Detección de déficit de hormona de crecimiento de origen hipotalámico en niños con talla baja

Introduction. The prevalence of growth hormone deficiency (GHD) varies between 1: 3 700 to 1: 10 000 born alive; 85% of them are of hypothalamic origin and responds well when tested with growth hormone-releasing hormone (GHRH) The aim of this study was to establish the frequency of GHD of hypothalamic origin in a group of short stature children. Material and methods. This is a prospective, non-experimental study carried on in a reference hospital in 1-year period. All patients included (n =18) showed a peak of growth hormone (GH) under 10 ng/mL after 2 different stimuli. Patients were re tested with 1 μg/kg of intravenous GRF (1-29) NH2, an analog of GHRH; those with a response greater than 10 ng/mL of GH were considered as GHD of hypothalamic origin. Results.
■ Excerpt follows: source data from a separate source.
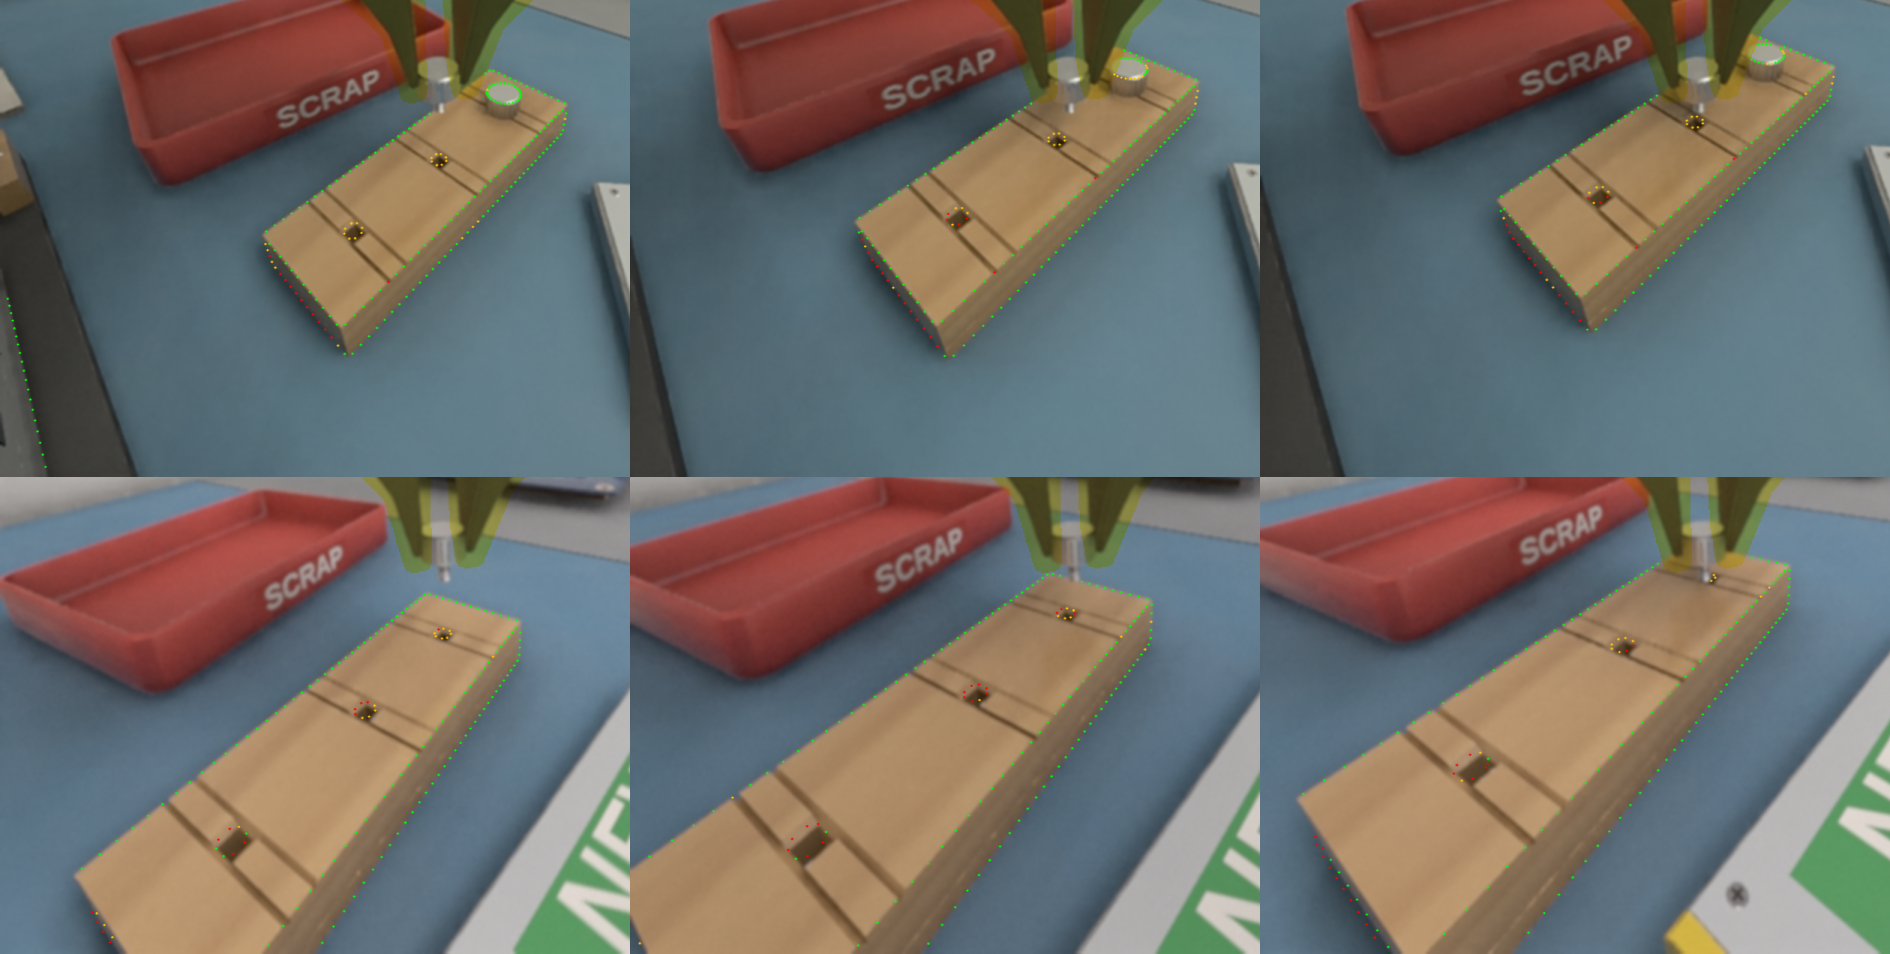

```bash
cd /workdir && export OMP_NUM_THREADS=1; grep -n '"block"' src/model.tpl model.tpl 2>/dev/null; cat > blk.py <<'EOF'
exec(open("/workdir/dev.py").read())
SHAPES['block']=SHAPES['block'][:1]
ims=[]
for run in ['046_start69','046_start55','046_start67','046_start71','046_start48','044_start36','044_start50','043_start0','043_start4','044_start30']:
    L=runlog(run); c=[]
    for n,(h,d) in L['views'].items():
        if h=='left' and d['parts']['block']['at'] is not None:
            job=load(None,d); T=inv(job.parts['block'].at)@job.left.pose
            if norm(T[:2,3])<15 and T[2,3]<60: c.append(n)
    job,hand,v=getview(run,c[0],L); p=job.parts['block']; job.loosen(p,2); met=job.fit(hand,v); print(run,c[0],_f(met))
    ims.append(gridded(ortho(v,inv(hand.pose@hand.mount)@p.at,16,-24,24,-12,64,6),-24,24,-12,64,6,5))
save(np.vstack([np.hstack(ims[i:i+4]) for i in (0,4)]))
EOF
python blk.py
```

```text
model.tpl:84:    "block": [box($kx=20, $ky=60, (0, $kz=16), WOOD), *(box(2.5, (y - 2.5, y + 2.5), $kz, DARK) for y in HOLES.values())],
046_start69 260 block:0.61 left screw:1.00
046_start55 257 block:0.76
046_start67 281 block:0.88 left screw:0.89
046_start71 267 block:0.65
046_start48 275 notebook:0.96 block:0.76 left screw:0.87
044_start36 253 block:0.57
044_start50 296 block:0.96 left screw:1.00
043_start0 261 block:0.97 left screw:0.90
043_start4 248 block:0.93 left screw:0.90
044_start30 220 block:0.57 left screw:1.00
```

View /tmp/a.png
After GRF (1-29) NH2 test 14 patients reached GH serum levels over 10 ng/mL; 11 patients were males, no differences in age, gender, or pubertal development stage (Tanner classification) were observed; none of the cases with pituitary disease had antecedents of neonatal hipoxia while 25% of patients with GHD of hypothalamic origin had it. Conclusions. Hypothalamic disease was more frequent than pituitary failure as a cause of GHD in our cases; neonatal hipoxia was present only in patients with GHD of hypothalamic origin.